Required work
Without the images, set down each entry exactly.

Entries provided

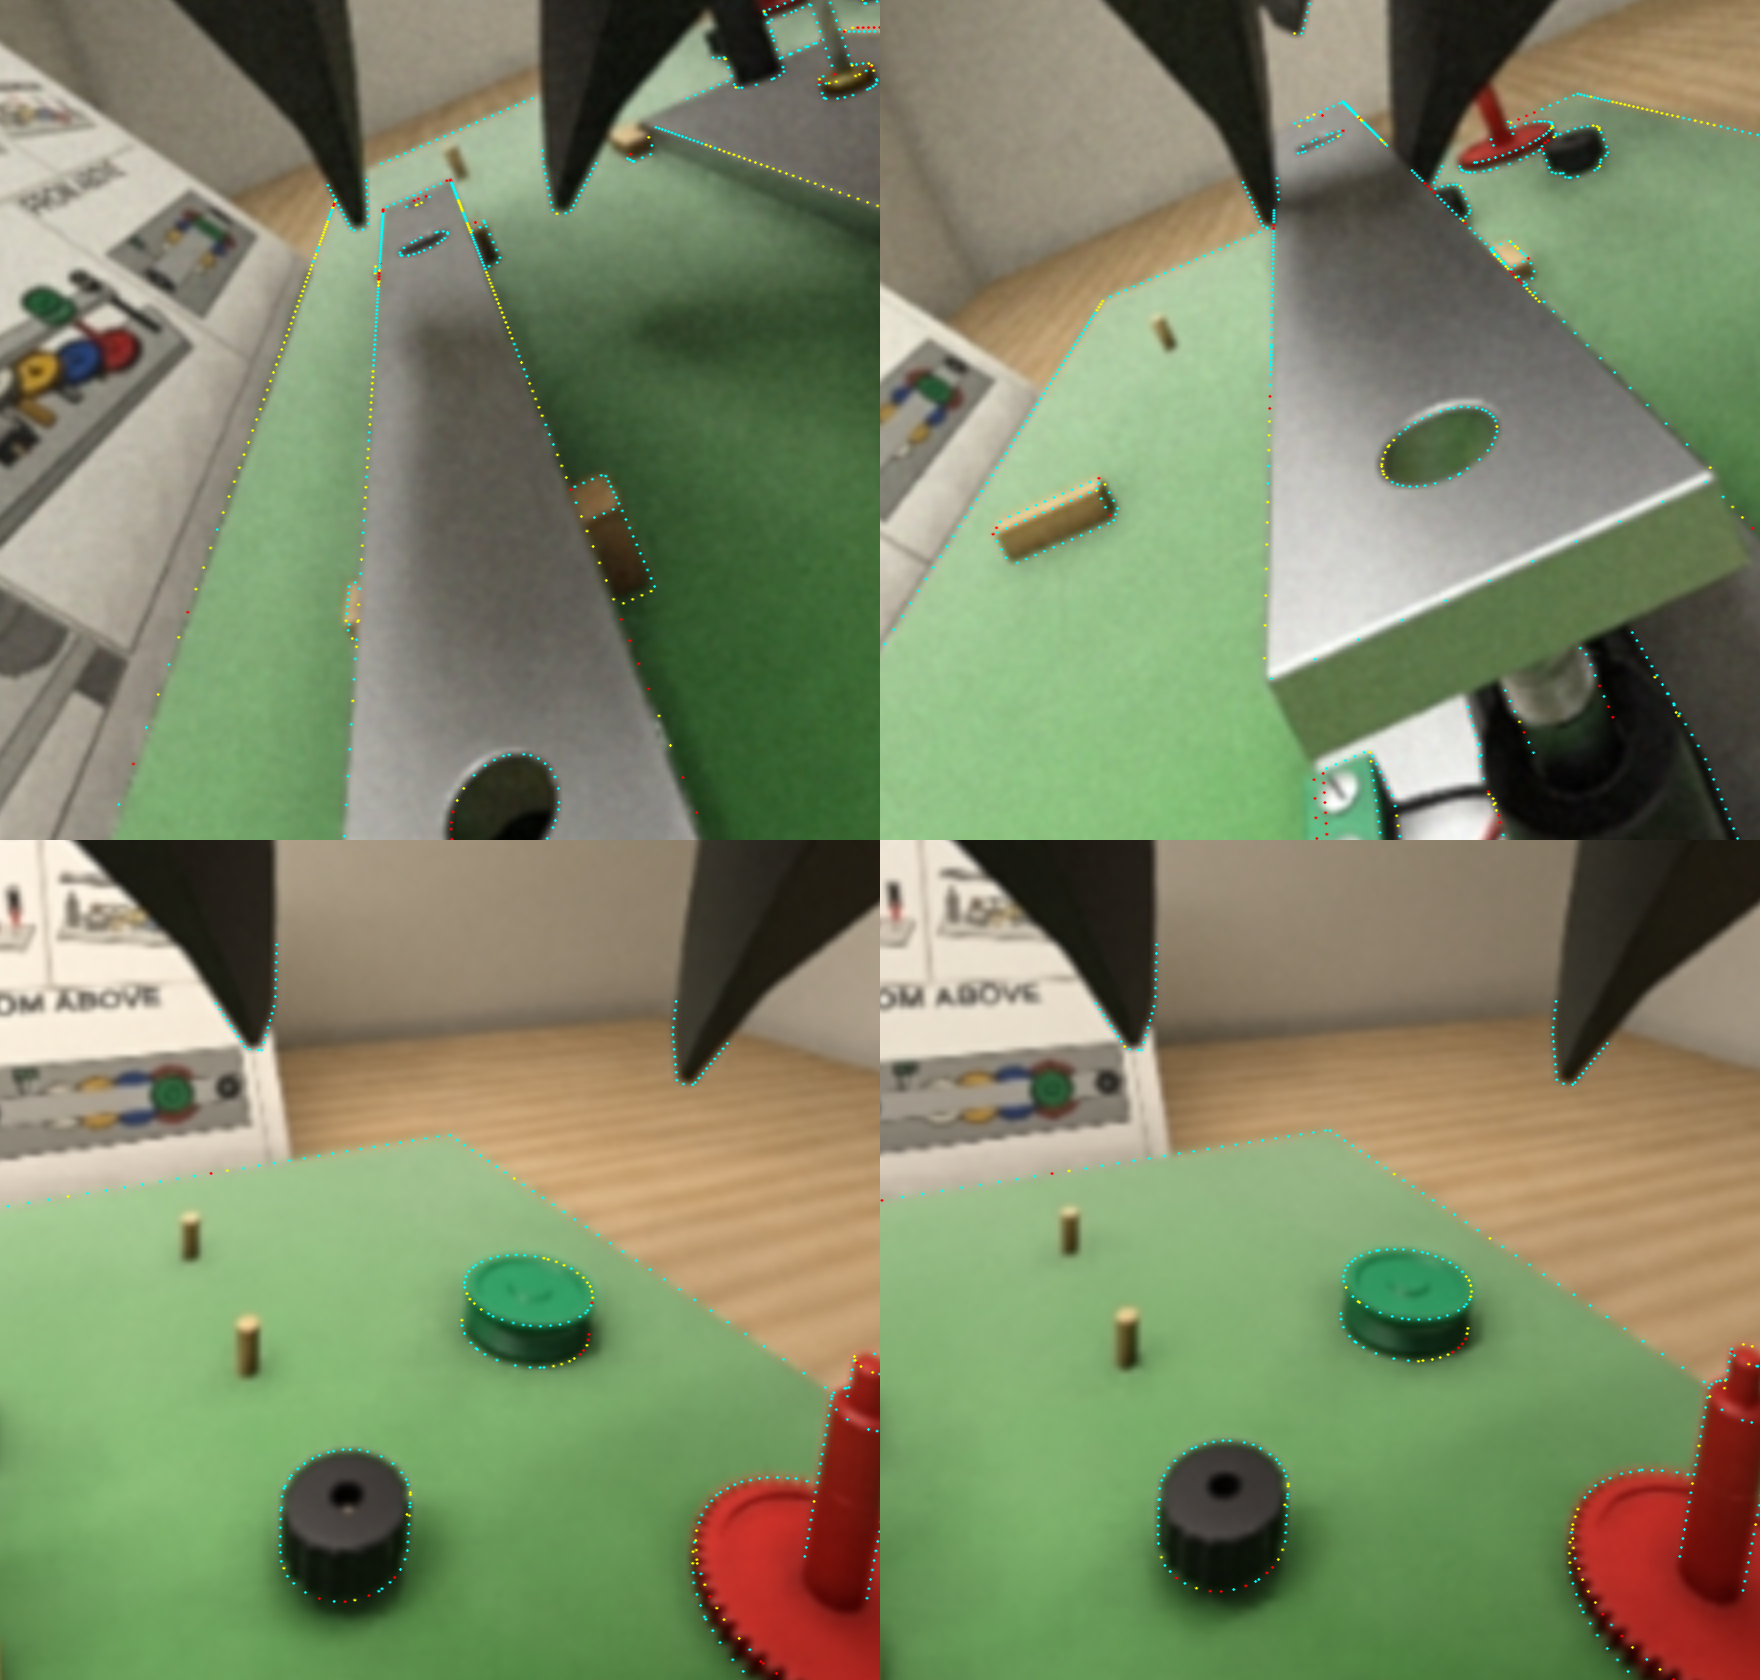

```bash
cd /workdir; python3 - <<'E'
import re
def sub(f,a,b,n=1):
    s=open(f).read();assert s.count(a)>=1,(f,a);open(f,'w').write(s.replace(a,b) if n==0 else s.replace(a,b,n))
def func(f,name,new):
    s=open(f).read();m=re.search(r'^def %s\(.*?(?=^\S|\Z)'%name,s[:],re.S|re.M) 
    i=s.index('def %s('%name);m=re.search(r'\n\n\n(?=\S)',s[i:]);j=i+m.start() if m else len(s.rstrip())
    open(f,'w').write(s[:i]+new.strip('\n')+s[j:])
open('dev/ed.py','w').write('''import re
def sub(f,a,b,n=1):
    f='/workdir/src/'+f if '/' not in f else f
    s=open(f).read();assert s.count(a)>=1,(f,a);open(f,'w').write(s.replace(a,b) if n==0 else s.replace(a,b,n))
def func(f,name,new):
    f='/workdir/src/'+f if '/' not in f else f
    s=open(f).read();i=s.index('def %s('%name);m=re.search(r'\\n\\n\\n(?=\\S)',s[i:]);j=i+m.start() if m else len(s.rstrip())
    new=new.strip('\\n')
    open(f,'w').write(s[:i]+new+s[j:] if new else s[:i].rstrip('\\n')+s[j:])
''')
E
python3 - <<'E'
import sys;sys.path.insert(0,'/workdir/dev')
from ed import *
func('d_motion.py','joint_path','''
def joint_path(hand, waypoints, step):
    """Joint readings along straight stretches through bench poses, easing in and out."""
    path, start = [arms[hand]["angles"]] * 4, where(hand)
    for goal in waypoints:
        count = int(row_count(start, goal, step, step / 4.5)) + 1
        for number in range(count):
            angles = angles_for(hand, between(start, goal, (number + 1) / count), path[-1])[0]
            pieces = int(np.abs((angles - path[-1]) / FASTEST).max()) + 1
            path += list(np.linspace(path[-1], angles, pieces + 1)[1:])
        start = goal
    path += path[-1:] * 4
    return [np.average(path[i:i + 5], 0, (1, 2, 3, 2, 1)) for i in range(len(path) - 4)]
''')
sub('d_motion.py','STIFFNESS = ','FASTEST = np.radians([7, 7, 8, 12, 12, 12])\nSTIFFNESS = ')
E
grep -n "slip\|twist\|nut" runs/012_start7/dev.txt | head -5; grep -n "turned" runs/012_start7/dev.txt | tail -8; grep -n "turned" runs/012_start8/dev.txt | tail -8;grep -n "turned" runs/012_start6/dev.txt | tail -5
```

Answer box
```bash
cd /workdir; python3 - <<'E'
import re
def sub(f,a,b,n=1):
    s=open(f).read();assert s.count(a)>=1,(f,a);open(f,'w').write(s.replace(a,b) if n==0 else s.replace(a,b,n))
def func(f,name,new):
    s=open(f).read();m=re.search(r'^def %s\(.*?(?=^\S|\Z)'%name,s[:],re.S|re.M) 
    i=s.index('def %s('%name);m=re.search(r'\n\n\n(?=\S)',s[i:]);j=i+m.start() if m else len(s.rstrip())
    open(f,'w').write(s[:i]+new.strip('\n')+s[j:])
open('dev/ed.py','w').write('''import re
def sub(f,a,b,n=1):
    f='/workdir/src/'+f if '/' not in f else f
    s=open(f).read();assert s.count(a)>=1,(f,a);open(f,'w').write(s.replace(a,b) if n==0 else s.replace(a,b,n))
def func(f,name,new):
    f='/workdir/src/'+f if '/' not in f else f
    s=open(f).read();i=s.index('def %s('%name);m=re.search(r'\\n\\n\\n(?=\\S)',s[i:]);j=i+m.start() if m else len(s.rstrip())
    new=new.strip('\\n')
    open(f,'w').write(s[:i]+new+s[j:] if new else s[:i].rstrip('\\n')+s[j:])
''')
E
python3 - <<'E'
import sys;sys.path.insert(0,'/workdir/dev')
from ed import *
func('d_motion.py','joint_path','''
def joint_path(hand, waypoints, step):
    """Joint readings along straight stretches through bench poses, easing in and out."""
    path, start = [arms[hand]["angles"]] * 4, where(hand)
    for goal in waypoints:
        count = int(row_count(start, goal, step, step / 4.5)) + 1
        for number in range(count):
            angles = angles_for(hand, between(start, goal, (number + 1) / count), path[-1])[0]
            pieces = int(np.abs((angles - path[-1]) / FASTEST).max()) + 1
            path += list(np.linspace(path[-1], angles, pieces + 1)[1:])
        start = goal
    path += path[-1:] * 4
    return [np.average(path[i:i + 5], 0, (1, 2, 3, 2, 1)) for i in range(len(path) - 4)]
''')
sub('d_motion.py','STIFFNESS = ','FASTEST = np.radians([7, 7, 8, 12, 12, 12])\nSTIFFNESS = ')
E
grep -n "slip\|twist\|nut" runs/012_start7/dev.txt | head -5; grep -n "turned" runs/012_start7/dev.txt | tail -8; grep -n "turned" runs/012_start8/dev.txt | tail -8;grep -n "turned" runs/012_start6/dev.txt | tail -5
```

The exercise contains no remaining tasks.